Deep-Sea Bacteria in Crude Oil Biodegradation: A Genomic and Metagenomic Perspective

Microbes play a vital role in the natural attenuation of oil spills, offering a sustainable and cost-effective strategy for bioremediation. This study presents the first comprehensive report of Priestia flexa MB3165, a deep-sea isolate from 200 m depth in the Arabian Sea, capable of efficiently degrading complex crude oil components, including polycyclic aromatic hydrocarbons (PAHs), phthalates, and long-chain alkanes, under aerobic and minimal nutrient conditions. The isolate achieved near-complete degradation within 30 days, with GC-MS analysis showing a reduction of PAHs from 45.2–1.5% and complete phthalate breakdown.
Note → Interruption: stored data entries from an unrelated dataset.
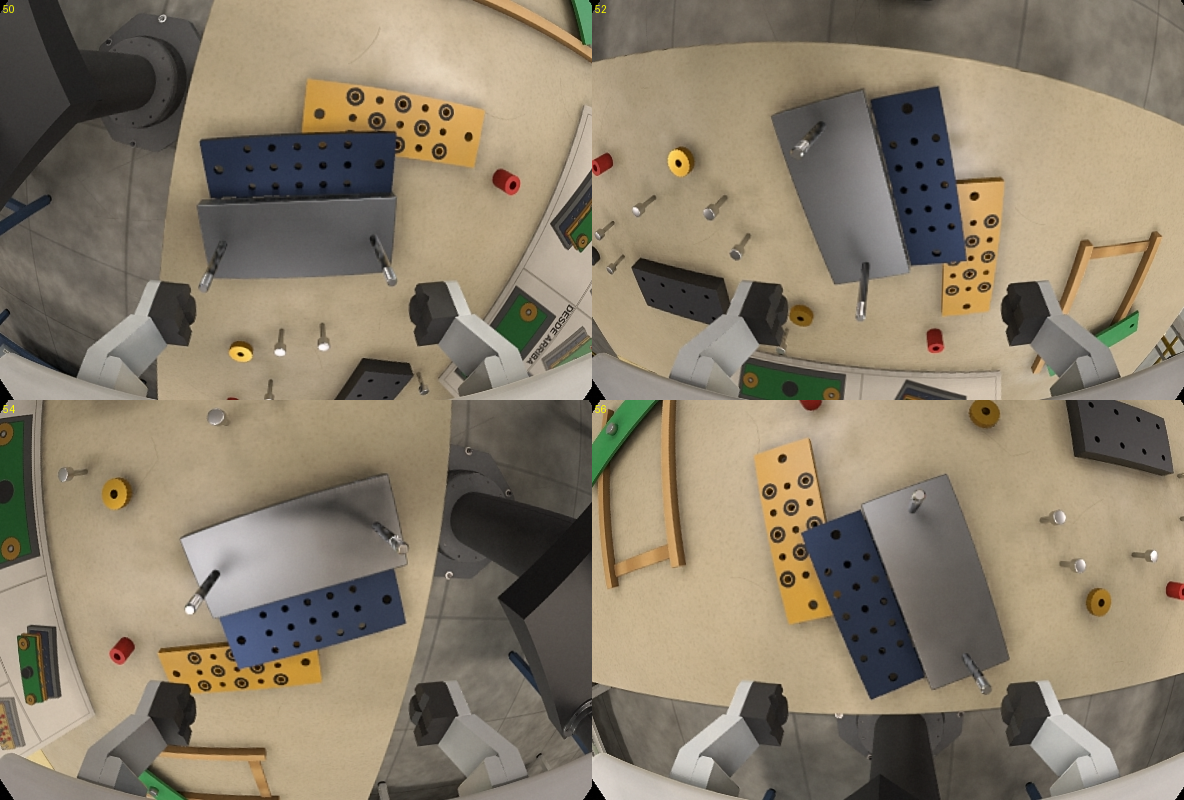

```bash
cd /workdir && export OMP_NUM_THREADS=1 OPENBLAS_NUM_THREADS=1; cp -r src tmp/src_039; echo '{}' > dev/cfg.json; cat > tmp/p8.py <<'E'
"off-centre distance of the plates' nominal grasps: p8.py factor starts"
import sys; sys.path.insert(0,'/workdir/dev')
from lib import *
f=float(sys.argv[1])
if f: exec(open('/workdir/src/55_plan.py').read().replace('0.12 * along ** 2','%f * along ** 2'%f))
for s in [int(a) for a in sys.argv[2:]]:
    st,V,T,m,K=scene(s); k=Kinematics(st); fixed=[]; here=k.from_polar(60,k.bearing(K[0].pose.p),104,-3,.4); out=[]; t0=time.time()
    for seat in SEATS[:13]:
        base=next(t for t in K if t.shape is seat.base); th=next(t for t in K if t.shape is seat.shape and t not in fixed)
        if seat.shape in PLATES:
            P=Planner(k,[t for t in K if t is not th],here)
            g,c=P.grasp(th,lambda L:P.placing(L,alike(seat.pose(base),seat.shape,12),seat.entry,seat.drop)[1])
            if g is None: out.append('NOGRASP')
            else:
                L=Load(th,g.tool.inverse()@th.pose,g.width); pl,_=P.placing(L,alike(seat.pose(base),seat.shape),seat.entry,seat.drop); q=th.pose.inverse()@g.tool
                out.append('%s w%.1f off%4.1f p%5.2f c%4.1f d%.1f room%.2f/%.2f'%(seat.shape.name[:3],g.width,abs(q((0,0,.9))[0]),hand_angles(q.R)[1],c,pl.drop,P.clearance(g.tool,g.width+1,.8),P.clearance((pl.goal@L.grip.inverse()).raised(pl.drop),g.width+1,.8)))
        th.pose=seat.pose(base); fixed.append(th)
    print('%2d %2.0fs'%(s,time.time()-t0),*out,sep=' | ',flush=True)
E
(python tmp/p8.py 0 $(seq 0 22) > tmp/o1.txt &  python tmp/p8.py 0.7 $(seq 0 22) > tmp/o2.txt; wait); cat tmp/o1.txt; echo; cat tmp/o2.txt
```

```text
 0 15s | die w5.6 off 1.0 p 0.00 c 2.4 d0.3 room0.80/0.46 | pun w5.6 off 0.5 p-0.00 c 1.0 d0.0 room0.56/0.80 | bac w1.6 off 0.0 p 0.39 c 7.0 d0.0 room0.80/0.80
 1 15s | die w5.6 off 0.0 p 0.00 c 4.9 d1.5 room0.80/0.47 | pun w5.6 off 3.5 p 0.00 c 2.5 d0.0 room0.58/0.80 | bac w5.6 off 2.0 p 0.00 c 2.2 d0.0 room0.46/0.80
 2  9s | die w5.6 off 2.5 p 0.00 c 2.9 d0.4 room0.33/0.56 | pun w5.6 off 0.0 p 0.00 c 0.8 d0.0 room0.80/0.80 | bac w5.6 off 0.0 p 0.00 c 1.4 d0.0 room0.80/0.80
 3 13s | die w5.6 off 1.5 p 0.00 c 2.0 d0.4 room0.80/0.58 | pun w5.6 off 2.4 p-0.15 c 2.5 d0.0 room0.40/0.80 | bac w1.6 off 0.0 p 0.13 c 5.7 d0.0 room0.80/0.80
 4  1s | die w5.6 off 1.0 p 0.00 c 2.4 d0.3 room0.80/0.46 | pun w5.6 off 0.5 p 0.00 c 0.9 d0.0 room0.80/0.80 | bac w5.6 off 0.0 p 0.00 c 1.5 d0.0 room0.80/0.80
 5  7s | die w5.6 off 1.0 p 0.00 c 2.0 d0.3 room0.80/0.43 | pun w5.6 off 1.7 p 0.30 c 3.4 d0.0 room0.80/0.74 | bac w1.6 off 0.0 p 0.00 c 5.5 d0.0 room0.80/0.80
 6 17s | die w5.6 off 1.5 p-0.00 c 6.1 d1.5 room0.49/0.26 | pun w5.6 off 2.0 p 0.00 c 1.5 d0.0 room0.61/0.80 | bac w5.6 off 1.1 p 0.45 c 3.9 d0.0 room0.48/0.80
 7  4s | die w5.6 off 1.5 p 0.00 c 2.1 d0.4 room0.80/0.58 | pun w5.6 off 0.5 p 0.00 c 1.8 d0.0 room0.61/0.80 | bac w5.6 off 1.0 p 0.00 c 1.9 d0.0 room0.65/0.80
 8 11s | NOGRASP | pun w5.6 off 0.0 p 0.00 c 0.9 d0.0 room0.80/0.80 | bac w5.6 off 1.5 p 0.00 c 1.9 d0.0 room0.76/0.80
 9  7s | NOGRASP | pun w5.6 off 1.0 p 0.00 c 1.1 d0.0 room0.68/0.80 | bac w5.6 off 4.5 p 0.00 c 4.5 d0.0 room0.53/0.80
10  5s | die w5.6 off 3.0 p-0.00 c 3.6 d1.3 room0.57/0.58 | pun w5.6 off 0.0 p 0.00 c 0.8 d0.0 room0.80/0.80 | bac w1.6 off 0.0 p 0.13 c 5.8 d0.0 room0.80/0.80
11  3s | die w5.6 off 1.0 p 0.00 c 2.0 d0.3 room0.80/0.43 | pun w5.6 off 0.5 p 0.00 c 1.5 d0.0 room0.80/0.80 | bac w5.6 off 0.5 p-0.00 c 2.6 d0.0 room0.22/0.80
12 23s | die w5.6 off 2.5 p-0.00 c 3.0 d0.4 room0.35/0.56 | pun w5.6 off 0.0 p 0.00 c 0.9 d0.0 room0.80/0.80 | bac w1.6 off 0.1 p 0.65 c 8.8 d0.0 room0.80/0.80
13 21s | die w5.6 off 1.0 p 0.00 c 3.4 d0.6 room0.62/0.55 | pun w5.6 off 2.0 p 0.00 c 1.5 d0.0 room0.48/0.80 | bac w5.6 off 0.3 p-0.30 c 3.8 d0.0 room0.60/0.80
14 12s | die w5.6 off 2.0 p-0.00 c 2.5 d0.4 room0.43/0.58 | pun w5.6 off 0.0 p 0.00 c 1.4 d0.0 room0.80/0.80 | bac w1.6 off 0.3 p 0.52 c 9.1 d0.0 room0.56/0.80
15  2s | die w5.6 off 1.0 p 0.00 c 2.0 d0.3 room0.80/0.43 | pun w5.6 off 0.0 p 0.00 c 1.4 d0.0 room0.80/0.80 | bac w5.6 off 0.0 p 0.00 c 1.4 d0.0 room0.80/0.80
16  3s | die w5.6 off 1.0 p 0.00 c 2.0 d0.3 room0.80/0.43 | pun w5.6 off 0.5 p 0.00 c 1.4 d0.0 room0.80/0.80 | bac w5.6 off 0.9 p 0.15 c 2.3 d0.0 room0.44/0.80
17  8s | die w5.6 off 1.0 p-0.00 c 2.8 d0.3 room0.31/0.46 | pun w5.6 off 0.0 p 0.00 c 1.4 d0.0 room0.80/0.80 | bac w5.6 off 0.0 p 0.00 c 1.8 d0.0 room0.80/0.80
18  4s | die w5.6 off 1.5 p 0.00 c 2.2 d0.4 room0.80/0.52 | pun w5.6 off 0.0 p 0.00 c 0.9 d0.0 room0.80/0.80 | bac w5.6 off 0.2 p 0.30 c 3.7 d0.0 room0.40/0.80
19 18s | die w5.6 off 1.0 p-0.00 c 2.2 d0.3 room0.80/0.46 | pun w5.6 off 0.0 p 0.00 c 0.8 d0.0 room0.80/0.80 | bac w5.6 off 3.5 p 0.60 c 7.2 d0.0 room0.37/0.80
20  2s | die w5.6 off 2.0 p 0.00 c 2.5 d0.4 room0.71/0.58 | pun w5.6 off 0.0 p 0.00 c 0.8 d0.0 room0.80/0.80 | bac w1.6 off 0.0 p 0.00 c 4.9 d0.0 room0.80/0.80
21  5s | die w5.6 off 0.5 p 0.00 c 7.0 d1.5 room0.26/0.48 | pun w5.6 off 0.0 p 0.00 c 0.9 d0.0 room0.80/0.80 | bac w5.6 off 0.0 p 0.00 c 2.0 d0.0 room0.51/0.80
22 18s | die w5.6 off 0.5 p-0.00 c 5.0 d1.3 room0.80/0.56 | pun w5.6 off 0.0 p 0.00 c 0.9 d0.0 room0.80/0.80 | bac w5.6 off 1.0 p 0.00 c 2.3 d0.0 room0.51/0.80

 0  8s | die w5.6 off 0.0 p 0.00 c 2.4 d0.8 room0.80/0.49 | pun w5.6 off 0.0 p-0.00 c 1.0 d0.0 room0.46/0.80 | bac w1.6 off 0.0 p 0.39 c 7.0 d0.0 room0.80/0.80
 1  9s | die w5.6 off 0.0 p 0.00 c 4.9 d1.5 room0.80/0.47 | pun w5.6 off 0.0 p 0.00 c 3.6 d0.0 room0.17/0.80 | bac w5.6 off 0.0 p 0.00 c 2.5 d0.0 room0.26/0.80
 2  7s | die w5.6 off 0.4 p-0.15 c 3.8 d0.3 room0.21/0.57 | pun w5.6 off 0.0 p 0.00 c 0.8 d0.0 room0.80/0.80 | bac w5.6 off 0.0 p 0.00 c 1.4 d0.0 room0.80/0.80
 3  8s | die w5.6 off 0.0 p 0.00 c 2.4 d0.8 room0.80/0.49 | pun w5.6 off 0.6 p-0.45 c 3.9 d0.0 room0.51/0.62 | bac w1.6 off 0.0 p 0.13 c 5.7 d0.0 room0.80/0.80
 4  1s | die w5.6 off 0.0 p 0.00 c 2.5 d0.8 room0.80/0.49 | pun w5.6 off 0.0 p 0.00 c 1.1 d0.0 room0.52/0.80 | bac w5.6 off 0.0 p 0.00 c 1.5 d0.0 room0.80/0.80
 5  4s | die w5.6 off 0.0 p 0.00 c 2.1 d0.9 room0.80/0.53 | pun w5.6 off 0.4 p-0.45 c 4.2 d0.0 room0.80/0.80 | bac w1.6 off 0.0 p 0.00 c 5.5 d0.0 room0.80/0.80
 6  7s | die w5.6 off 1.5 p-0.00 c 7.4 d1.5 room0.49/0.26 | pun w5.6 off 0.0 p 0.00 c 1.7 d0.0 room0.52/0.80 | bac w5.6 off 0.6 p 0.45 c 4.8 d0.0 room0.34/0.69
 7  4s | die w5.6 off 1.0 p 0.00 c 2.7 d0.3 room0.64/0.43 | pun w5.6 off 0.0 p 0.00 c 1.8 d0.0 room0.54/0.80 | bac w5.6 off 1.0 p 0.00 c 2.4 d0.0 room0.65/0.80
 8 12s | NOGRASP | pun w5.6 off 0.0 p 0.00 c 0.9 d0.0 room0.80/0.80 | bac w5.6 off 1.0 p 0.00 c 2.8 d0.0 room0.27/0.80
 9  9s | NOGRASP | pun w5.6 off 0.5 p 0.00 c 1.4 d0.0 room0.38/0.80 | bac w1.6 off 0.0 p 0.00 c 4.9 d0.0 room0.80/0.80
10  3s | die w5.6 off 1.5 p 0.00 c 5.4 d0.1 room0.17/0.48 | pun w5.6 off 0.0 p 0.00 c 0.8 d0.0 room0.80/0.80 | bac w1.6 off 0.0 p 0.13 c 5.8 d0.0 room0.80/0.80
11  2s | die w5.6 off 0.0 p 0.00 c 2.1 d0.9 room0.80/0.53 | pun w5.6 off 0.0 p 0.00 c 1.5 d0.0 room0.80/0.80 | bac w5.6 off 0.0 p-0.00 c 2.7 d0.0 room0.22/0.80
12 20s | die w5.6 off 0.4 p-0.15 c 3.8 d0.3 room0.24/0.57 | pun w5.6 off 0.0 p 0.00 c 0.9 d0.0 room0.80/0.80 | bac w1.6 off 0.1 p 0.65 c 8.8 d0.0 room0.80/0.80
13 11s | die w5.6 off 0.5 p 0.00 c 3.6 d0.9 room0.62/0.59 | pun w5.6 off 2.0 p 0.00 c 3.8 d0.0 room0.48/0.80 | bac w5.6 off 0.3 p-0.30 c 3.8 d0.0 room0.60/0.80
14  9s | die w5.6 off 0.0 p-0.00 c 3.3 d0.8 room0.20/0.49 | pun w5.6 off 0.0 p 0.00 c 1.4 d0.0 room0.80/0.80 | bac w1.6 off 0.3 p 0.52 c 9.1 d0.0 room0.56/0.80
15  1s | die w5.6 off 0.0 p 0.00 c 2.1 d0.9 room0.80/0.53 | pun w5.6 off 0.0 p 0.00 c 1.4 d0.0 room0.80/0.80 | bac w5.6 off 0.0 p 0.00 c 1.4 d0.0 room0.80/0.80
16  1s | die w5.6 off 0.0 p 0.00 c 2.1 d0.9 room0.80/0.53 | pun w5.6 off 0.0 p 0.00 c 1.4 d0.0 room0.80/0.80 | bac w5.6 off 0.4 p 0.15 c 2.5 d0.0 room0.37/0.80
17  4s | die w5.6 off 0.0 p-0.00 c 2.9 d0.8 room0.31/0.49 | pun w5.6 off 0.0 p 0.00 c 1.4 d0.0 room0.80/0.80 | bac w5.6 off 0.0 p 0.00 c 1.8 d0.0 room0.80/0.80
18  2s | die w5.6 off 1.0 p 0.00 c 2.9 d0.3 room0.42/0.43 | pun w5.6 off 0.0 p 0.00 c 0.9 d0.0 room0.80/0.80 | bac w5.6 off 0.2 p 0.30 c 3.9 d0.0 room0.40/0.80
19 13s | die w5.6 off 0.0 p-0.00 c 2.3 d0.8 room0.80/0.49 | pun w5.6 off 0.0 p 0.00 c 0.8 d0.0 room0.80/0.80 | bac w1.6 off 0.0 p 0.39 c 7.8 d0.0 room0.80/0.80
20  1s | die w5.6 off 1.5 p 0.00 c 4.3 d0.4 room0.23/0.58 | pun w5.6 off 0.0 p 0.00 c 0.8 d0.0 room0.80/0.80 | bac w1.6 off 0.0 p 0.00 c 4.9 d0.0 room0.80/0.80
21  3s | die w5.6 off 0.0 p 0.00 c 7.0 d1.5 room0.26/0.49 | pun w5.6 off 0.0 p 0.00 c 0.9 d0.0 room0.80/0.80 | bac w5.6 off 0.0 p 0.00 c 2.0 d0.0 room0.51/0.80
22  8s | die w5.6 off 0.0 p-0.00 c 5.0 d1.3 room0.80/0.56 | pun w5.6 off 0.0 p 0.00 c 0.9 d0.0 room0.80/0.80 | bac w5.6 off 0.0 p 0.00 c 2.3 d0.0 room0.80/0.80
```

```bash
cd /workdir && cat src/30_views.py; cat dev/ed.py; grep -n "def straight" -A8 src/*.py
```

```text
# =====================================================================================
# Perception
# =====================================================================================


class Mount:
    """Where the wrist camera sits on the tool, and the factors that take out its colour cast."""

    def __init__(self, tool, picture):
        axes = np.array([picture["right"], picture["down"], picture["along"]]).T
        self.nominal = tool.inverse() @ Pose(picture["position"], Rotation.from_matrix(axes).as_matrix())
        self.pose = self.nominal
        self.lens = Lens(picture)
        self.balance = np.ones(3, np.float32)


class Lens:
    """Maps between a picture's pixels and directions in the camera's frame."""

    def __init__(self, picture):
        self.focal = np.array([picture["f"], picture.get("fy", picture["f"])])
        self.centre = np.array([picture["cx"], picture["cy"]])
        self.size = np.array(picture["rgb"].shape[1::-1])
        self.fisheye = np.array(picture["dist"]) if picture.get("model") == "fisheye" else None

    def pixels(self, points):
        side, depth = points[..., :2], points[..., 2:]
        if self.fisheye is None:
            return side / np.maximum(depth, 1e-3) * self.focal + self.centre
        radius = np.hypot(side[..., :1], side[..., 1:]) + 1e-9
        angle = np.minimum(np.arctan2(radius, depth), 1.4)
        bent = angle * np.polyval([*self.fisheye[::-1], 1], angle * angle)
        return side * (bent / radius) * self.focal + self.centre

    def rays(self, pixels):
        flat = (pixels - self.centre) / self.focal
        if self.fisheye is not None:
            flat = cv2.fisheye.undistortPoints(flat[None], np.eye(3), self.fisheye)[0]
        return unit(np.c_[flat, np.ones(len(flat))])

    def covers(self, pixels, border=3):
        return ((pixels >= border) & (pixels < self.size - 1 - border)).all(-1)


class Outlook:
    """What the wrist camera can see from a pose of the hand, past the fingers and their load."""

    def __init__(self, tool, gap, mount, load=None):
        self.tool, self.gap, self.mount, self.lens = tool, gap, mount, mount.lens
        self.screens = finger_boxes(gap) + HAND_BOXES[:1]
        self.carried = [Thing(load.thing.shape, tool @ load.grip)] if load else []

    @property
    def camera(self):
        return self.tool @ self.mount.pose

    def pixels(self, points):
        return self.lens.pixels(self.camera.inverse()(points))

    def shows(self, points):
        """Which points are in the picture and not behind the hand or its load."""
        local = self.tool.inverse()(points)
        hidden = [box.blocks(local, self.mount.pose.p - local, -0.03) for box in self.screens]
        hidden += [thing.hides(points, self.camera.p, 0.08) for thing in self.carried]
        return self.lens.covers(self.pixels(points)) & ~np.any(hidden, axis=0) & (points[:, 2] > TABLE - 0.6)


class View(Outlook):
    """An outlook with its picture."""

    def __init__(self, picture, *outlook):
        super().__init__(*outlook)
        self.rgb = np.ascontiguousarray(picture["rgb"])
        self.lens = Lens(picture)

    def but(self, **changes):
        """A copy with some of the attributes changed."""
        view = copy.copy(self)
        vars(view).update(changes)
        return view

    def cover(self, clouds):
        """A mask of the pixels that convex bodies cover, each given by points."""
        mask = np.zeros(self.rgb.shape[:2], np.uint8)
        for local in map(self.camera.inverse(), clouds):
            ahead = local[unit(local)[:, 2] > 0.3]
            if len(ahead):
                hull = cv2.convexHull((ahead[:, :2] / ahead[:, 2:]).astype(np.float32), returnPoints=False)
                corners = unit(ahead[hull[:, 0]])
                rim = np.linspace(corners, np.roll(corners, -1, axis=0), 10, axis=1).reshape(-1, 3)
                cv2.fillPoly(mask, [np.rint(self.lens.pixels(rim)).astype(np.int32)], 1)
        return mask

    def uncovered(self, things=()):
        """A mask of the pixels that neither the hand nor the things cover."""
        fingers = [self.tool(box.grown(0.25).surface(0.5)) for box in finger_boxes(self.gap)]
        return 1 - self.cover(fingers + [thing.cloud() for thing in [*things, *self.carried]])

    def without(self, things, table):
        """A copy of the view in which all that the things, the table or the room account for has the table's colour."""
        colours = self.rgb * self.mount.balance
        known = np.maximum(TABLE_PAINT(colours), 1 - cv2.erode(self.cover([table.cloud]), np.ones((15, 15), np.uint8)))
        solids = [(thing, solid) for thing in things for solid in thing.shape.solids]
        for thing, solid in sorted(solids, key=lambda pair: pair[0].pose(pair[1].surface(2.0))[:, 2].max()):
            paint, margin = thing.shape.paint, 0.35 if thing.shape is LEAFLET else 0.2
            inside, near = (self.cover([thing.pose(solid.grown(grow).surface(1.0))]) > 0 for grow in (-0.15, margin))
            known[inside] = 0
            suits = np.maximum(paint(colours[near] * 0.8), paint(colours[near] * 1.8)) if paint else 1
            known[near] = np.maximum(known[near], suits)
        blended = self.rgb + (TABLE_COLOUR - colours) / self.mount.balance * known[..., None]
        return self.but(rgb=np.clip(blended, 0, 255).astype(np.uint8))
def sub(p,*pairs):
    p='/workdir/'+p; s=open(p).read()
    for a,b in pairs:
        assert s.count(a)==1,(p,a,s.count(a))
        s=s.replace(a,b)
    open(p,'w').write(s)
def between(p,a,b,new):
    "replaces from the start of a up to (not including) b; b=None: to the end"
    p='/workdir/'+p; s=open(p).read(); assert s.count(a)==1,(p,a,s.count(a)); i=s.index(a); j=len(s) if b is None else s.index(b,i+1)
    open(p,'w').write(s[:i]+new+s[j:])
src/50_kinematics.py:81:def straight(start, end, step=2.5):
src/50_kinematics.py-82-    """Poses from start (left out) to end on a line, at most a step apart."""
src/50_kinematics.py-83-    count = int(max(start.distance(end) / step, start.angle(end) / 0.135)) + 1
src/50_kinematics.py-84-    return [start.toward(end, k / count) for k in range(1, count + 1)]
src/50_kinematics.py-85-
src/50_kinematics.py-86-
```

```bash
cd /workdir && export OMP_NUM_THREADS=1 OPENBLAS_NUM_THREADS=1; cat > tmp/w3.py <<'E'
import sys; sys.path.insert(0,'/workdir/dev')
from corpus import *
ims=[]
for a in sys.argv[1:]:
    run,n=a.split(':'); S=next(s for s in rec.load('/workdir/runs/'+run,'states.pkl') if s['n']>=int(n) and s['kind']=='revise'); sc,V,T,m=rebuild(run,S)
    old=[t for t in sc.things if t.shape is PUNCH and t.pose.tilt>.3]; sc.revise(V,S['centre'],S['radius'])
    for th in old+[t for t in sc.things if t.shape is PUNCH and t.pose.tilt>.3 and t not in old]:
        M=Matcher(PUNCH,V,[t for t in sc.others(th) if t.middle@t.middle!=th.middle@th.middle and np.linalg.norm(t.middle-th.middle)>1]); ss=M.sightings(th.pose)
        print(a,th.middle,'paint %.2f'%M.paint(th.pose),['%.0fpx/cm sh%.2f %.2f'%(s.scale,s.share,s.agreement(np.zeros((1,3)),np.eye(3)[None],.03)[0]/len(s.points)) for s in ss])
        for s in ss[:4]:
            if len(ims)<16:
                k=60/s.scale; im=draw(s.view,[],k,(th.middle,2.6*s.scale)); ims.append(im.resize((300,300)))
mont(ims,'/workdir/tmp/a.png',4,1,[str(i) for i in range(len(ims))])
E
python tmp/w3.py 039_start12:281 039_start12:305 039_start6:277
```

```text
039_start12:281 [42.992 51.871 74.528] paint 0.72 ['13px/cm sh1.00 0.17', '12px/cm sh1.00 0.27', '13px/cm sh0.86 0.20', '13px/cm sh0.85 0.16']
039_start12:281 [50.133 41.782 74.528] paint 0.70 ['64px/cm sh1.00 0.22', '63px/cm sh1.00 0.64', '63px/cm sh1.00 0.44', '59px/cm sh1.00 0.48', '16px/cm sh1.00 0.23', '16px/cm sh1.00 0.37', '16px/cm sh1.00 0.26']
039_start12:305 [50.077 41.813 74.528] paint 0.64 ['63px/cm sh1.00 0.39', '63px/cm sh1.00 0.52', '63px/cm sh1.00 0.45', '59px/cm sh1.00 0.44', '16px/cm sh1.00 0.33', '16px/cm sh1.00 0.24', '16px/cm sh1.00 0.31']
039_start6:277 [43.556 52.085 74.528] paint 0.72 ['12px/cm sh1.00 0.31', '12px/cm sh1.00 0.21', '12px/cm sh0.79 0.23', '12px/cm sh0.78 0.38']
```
Genomic and functional analyses revealed the presence of key hydrocarbon-degrading genes such as CYP153 , AlmA , NdoB , and cbaA , supporting a reconstructed metabolic network leading to complete mineralization through β-oxidation and the TCA cycle. The novelty lies in the simultaneous degradation capacity of a single strain across multiple hydrocarbon classes and the in-depth genomic-functional correlation supporting this metabolic versatility. Additionally, metagenomic characterization of the native microbial community revealed a high abundance of Hydrocarbonoclastic bacteria and hydrocarbon degradation genes, reinforcing the ecological relevance of the isolate. This integrated approach highlights the potential of P. flexa MB3165 as a promising candidate for bioremediation and uncovers untapped microbial capabilities in deep-sea environments impacted by oil contamination.